Automotive retail is transforming before our eyes, digitalizing the way everything is done in the dealership. It seems like everyone in the industry is working at a breakneck pace to shape the digital future in their interest. What isn’t clear is who will be in the driver’s seat, defining how the digital future will turn out.
Traditionally it has been safe to assume that dealers are at the center of automotive retail. Dealers carried the inventory, sold and financed the cars, serviced the cars and most importantly owned the customer relationship. But, as always, times of dramatic change present opportunities to upset the old order, and this is why everyone is scrambling for position. Of course there will be winners and losers. Amidst all of this jockeying, dealers will have to be especially careful not to get pinched between the ambitions of their key partners, the automakers and dealer system providers.
On the one hand, automakers see a historic opportunity to establish a direct relationship with consumers. The connected car changes everything for them. Not only are OEMs no longer dependent on their dealers to communicate with customers, the connected car puts them in the strongest position to interact with customers. They know, before the dealer, when customers need service, parts and new cars. OEMs are rapidly expanding the functionality of consumer apps and increasingly are developing new systems to be used by dealers to fulfill the orders generated through these consumer apps. Multi franchise dealer groups face the challenge of using completely different systems in each of their franchises for service, parts and sales..

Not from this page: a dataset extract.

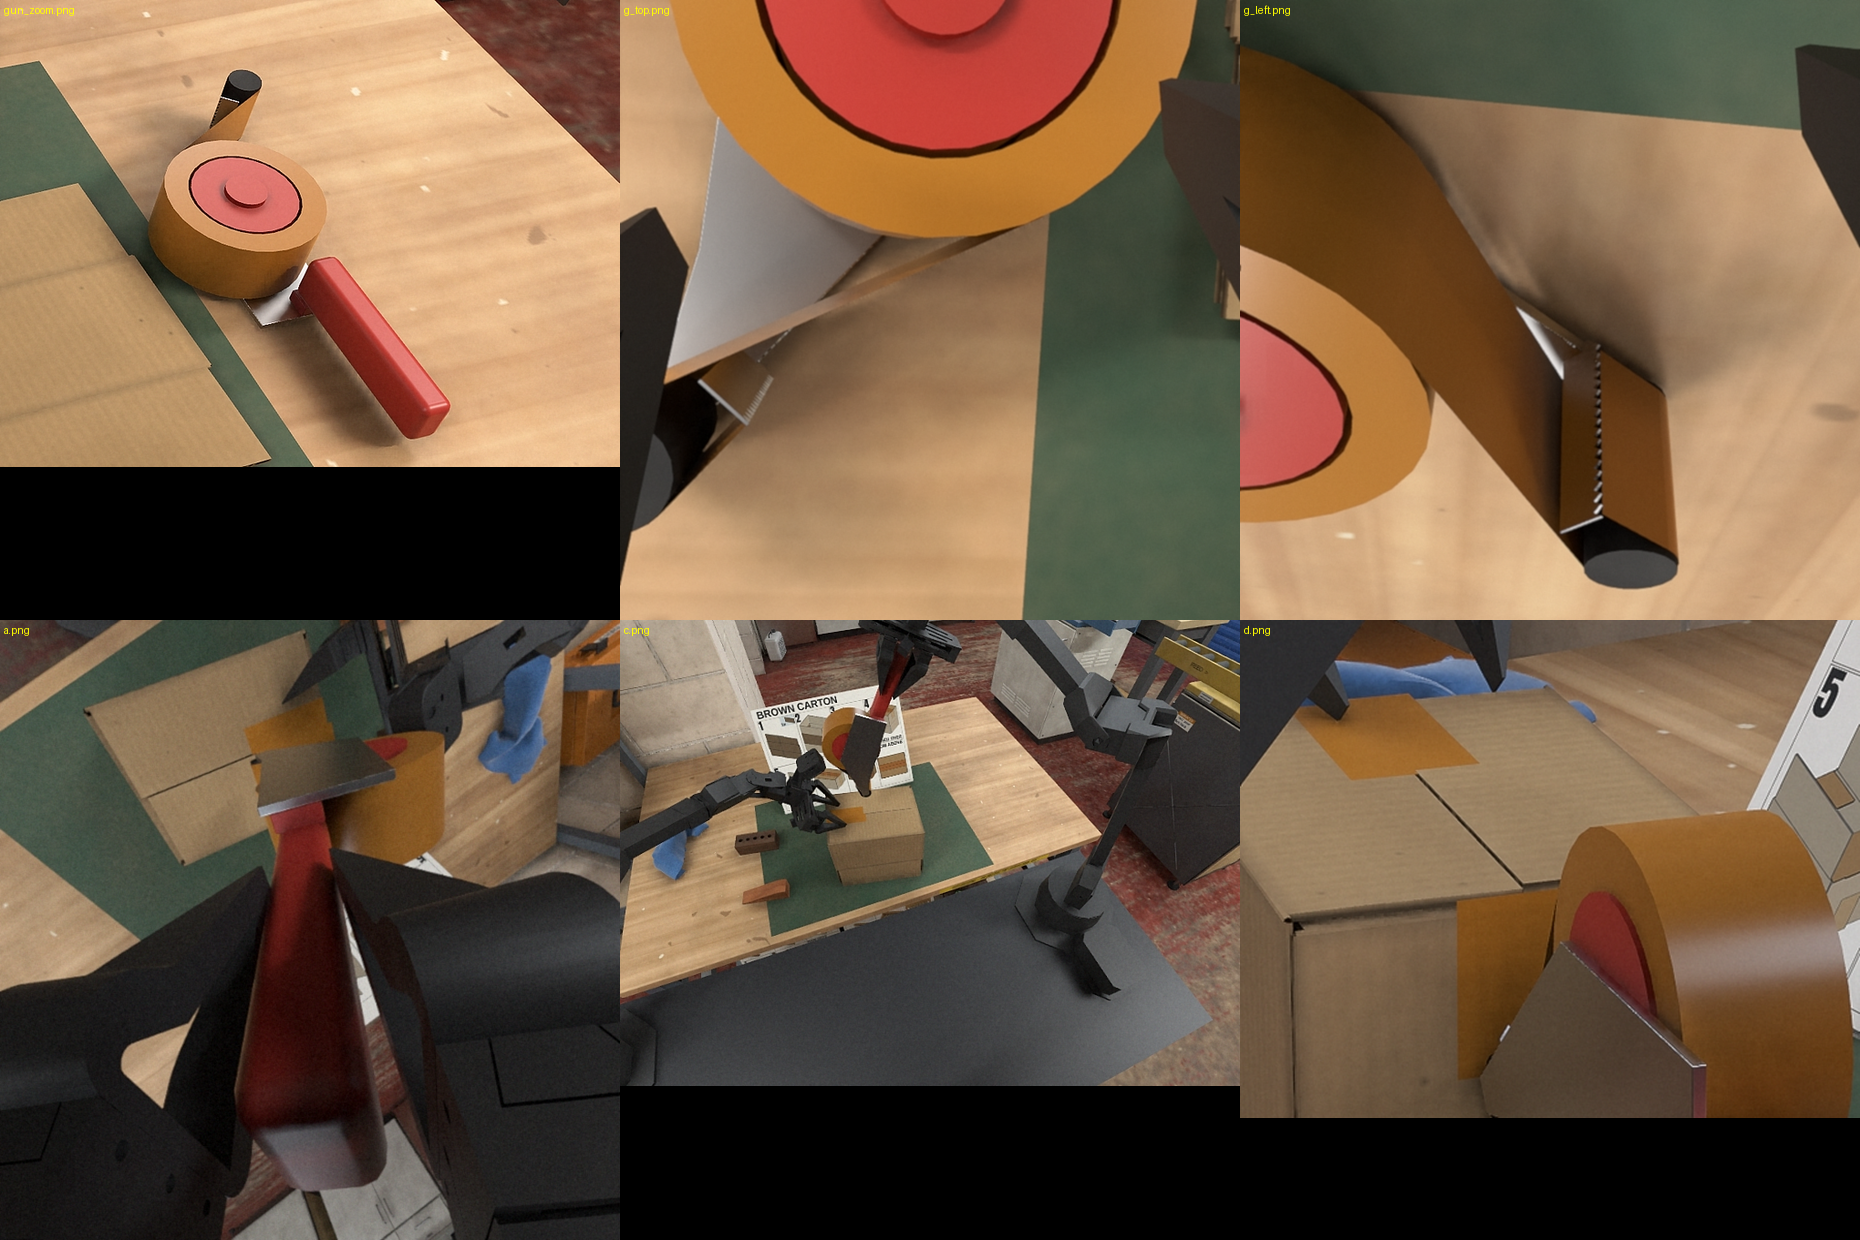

On the other hand, the largest dealer system providers are rapidly acquiring the startups that have led the innovation in automotive retail technology. While this consolidation may provide short-term convenience to dealers, it may also reduce dealers’ options when those vendors use proprietary integration to put up walls around their systems.
The commercial dealer systems market has flourished over the past ten years, giving dealers many options for optimizing the performance of their stores. The resulting innovation and competition has positioned dealers to reimagine their businesses and revitalize their stores. To maintain these gains, dealers need to protect their ability to run their business using the systems they choose, rather than those preferred by their current vendors or automakers. In both cases, a practical, open integration solution is essential for dealers. Dealers may perceive open integration solutions to be a technical problem for others to solve, but dealers have the most to gain or lose and need to take a stand.
Open integration is about connecting dealers’ preferred systems to each other and to their OEM partners. Without open integration, dealers will live in a digital future defined without their input. At Motive Retail, we are working to help everyone succeed in the digital future by providing practical, real world integration solutions essential for delivering seamless customer experiences. With the industry changing so rapidly and so much at stake, dealers need to work with their system providers and OEMs to ensure open integration prevails.